Quand j'écris de la prose, l'histoire s'envole au bout d'une ficelle. Le corps de l'eau frémit dans la paume des rives. Le temps a fait de l'eau une bête qui fuit. Le temps a fait de l'air un oiseau qui s'envole. L'espace a fait du temps un homme qui s'éveille. La terre a fait l'espoir mais l'homme en fait maintenant un immense dépotoir. Je vais jusqu'où l'oiseau va chercher ses couleurs, le ruisseau ses galets, les hommes leurs poèmes, l'écale son amande, là où le vent se perd dans des milliers de feuilles. Je vais comme la sève sous l'écorce, le ver dans le fruit, le nuage dans l'air, la vague dans la mer. Je vais jusqu'à l'immense et le noyau de braise.
S'il faut un Dieu pour vivre, qu'il quitte les églises et marche les pieds nus. Je crois que le soleil se lève par amour, que la pluie nous sourit, que les ombres nous parlent, que l'arbre devient arbre à force d'espérance. Les oiseaux-mouches volent très loin. Les oiseaux lourds volent plus haut. Tel un oiseau qui vole, j'apprends à voir le ciel avec mes yeux de terre. Je remplis le mot femme de sa fertilité. Je dessine au mot libre un visage d'enfant.
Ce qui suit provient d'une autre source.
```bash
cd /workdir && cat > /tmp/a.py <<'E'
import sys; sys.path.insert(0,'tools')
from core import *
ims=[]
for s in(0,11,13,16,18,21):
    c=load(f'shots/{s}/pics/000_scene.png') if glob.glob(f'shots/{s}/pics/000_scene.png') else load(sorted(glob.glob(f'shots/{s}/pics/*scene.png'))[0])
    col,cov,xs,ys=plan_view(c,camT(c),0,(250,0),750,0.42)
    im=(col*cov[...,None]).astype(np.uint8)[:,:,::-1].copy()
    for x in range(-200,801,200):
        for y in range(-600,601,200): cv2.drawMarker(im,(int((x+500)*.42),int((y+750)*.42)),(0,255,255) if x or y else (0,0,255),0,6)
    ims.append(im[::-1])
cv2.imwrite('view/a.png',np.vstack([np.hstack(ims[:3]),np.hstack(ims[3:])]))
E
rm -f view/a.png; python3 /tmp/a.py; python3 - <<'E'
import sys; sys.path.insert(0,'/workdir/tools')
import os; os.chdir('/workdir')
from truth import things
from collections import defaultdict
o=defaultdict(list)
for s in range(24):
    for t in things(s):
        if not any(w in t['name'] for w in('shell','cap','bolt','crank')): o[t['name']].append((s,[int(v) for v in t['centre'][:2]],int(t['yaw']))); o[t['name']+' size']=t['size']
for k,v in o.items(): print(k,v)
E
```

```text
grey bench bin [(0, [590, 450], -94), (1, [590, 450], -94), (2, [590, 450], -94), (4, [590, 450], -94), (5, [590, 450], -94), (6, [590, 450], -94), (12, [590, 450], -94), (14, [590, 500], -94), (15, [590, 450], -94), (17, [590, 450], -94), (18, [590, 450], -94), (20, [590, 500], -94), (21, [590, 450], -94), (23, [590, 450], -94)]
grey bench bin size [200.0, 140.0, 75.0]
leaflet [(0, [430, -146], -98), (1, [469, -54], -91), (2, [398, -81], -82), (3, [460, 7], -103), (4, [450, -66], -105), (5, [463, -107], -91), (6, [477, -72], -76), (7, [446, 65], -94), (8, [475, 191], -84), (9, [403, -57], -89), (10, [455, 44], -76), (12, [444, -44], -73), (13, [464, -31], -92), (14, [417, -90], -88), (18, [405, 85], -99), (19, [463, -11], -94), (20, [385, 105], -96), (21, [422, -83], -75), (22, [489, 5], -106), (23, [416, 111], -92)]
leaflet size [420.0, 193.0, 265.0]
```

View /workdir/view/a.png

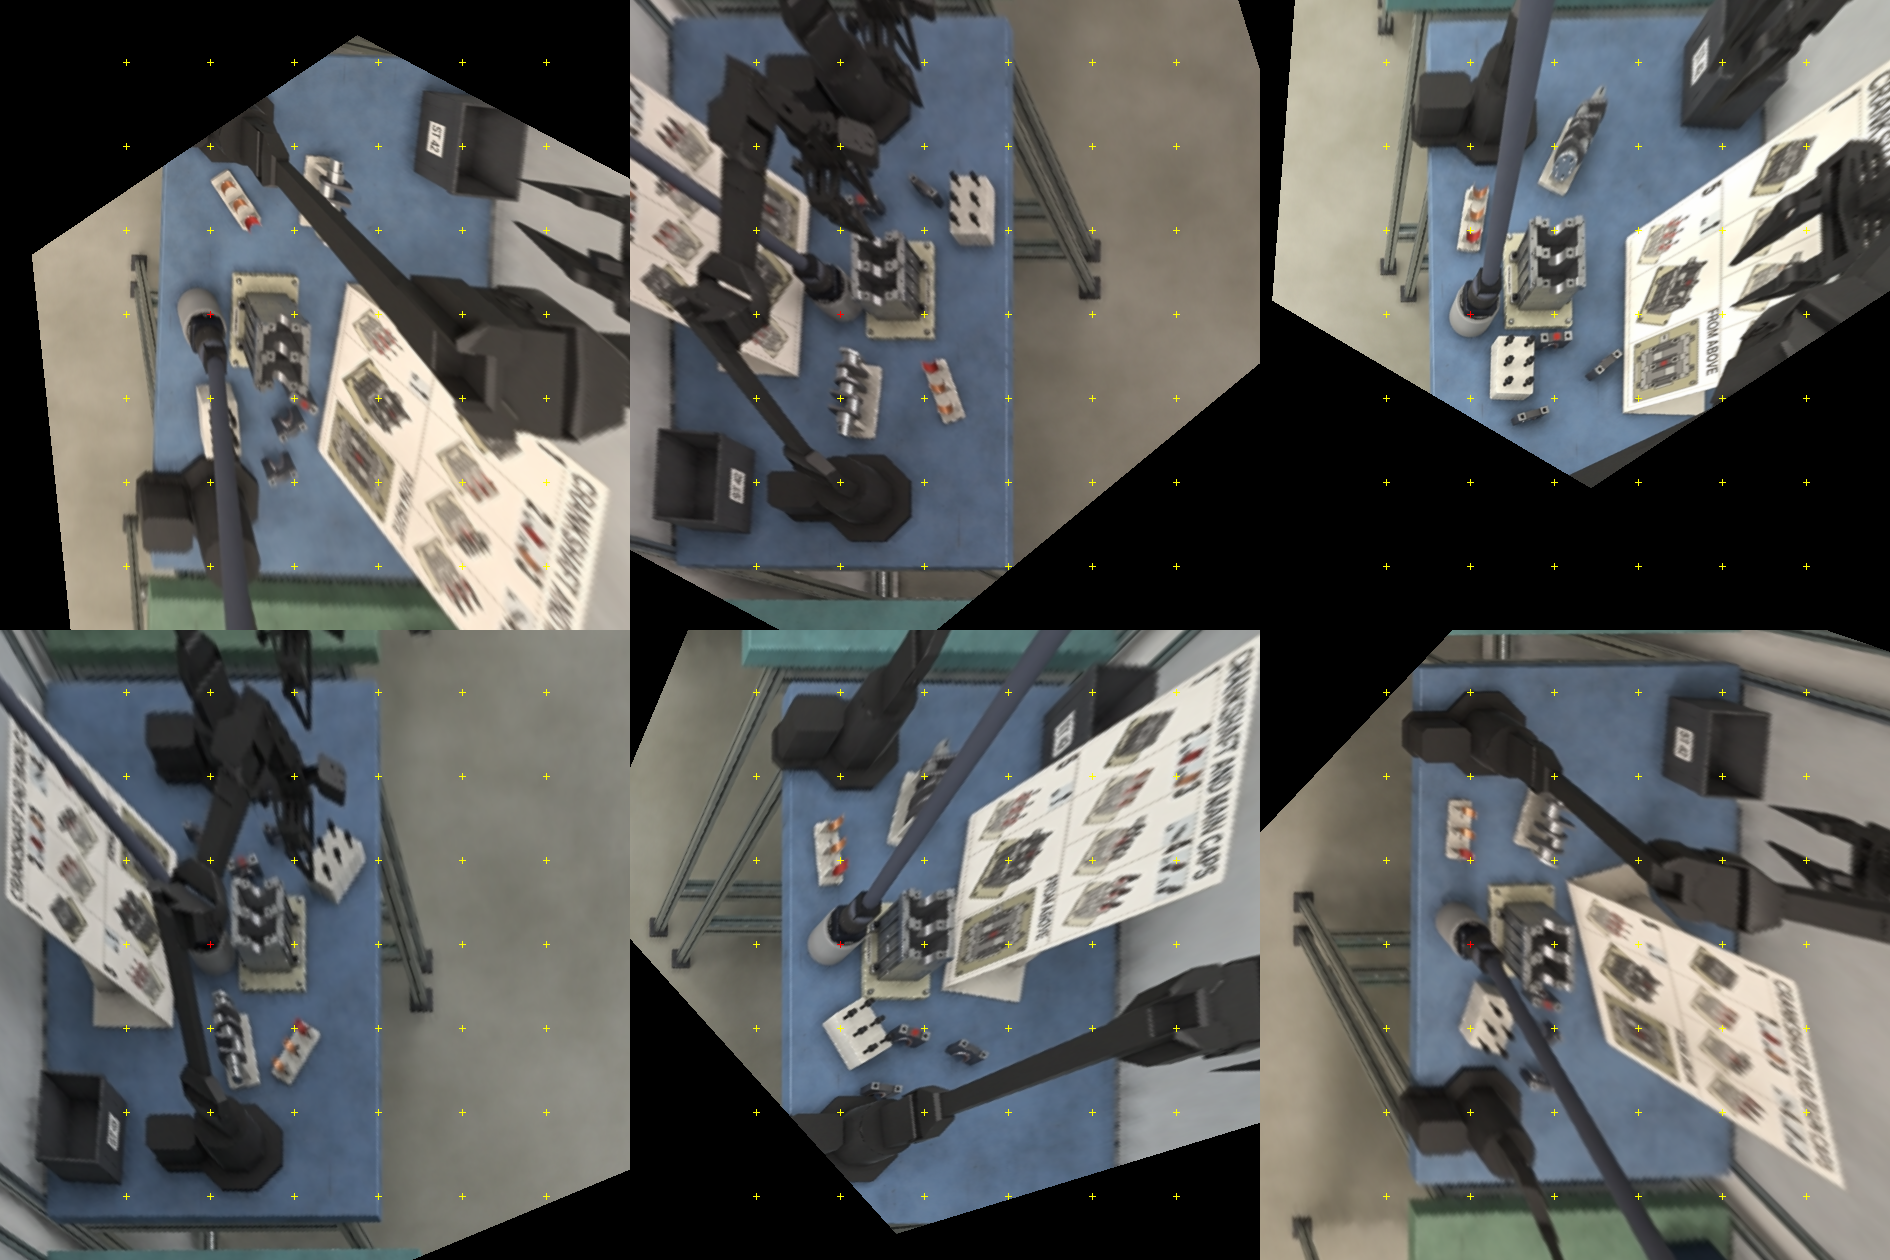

L'échange d'un baiser promet l'éternité. Les yeux de la nuit s'ouvrent à l'intérieur de l'homme et regardent le monde à l'envers des choses. Il n'y a pas de pierres que les larmes ne rongent. Il n'y a pas de vie qu'une caresse ne sauve. En quête de lumière, j'affute les mots de la tribu. Je renais à la vue au cœur des métaphores. Entre les doigts d'un accoucheur et ceux d'un fossoyeur, la vie prépare sa mort avant sa renaissance. Devant les brutes qui nous entourent, l'enfant du rêve se tient debout. Je prends sa main pour traverser la rue.